Court Opinion

ID: 7989902
Source: CourtListenerOpinion
Date Created: 2022-09-09 01:29:49.373466+00
Date Added: 2024-06-11T16:35:19.660351
License: Public Domain

Whitfield, C. J.,
delivered the following dissenting opinion.
I dissent in tolo from the reasoning of the opinion and the judgment of the court in this case. - If the court had squarely overruled Pollard v. Insurance Co., 63 Miss., 244; 56 Am. Rep., 805, and held that a fire insurance policy is not a contract which relates to or concerns the business of a merchant whose .stock is insured against fire, within the meaning of the provision of our statute that, unless such merchant pays the proper privilege tax, he cannot enforce contracts relating to his business, there might have been some pretty solid ground for the court to stand on, since there are decisions, especially two by the United States supreme court (Ocean Ins. Co. v. Polleys, 38 U. S., 157; 10 L. Ed., 105, and Armstrong v. Toler, 24 U. S. 258; 6 L. Ed., 468, and note), referred to by the *397learned counsel representing the insured in this case, 'which go far to show that the Pollard case was unsoundly decided in the particular indicated. But it is not logically possible to approve and stand by the Pollard case, and at the same time hold that the insured can recover in this case. It is not a possible thing, in reason, to draw any sound distinction between the Pollard case and this case. Indeed, the principles of the Pollard case apply more strongly to the facts of this case than to the facts of the Pollard case itself, just as much more strongly as prostitution is a greater outrage on public policy than the mere failure to pay a privilege tax. In the single respect that the fire insurance policy pertains to, or relates to, or concerns the business carried on, the two cases are absolutely identical.

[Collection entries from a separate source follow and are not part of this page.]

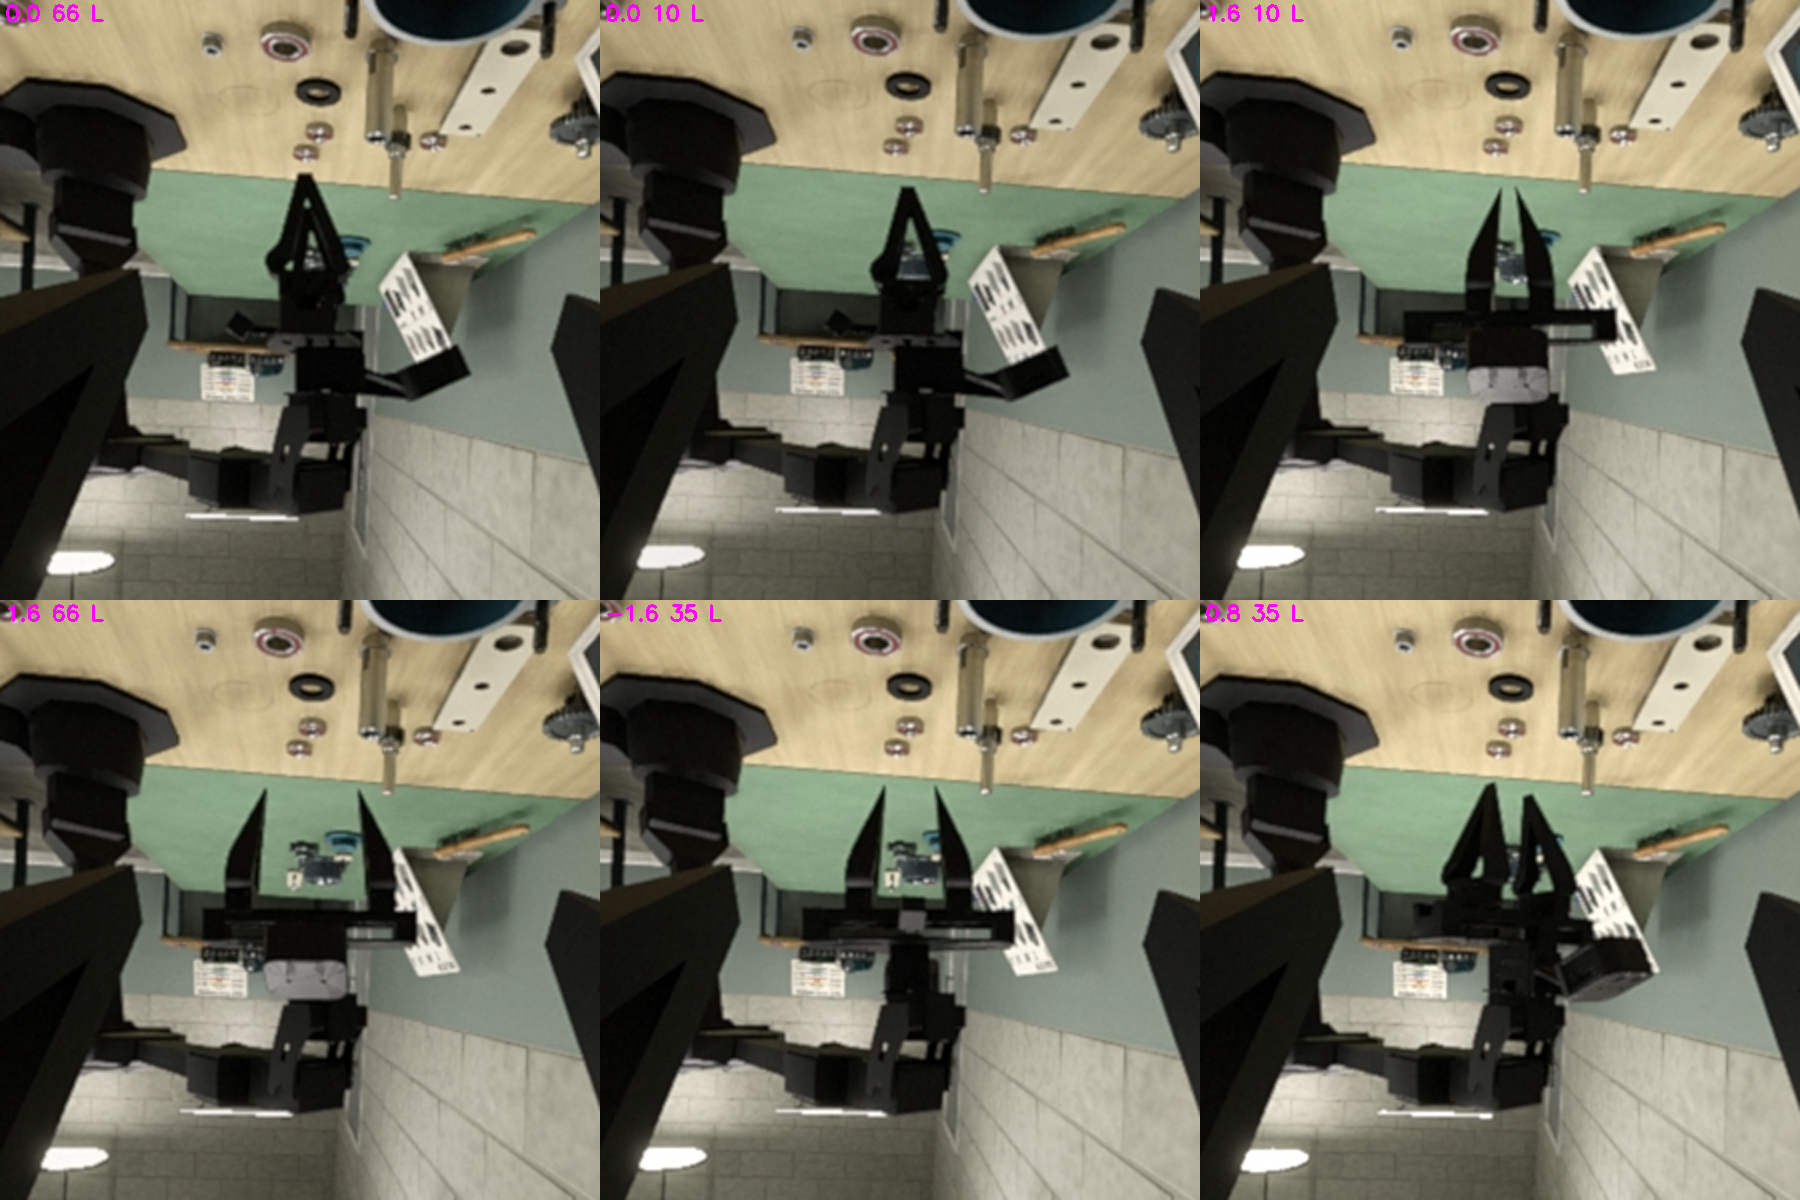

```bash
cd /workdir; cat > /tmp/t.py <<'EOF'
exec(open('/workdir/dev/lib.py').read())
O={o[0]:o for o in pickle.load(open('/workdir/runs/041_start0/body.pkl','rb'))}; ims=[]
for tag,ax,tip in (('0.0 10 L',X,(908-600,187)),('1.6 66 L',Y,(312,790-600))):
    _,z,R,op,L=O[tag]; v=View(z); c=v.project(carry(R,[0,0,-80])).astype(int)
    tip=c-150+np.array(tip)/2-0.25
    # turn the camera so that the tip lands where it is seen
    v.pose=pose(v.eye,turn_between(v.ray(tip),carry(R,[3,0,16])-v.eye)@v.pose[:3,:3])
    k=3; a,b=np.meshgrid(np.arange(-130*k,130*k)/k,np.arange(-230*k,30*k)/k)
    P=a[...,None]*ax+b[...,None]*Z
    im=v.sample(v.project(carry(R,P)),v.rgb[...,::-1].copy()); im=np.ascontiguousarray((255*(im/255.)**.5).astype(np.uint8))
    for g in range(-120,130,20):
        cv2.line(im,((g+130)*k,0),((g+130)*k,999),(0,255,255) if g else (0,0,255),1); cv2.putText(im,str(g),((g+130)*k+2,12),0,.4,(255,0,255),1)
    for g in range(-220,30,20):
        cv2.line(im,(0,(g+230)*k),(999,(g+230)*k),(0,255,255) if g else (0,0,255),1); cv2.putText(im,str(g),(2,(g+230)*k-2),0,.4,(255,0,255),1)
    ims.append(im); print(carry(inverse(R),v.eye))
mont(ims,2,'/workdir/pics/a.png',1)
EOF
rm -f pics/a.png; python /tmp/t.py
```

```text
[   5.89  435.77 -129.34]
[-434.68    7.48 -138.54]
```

Another plain reason why, if the Pollard case is sound, these plaintiffs cannot recover — for they are, indeed, far less able to recover on principle than Pollard was — is that in the Pollard case the only thing which made Pollard’s fire insurance policy enforceable was the mere failure to pay a privilege tax, a thing malum prohibitum, not malum in se; whereas, here the thing which makes this contract unenforceable is not something malum prohibitum only, but something which is malum in se in every civilized community in the world, to-wit, prostitution. In other words, if it was sound law to hold Pollard barred because of a failure to comply with the mere technical law, failure to pay a privilege tax, how can these plaintiffs recover who are engaged in a business far worse than one merely malum prohibitum — one that is abhorrent to the public policy of every civilized community?
I do not care to enlarge. I merely wish to put myself properly on record.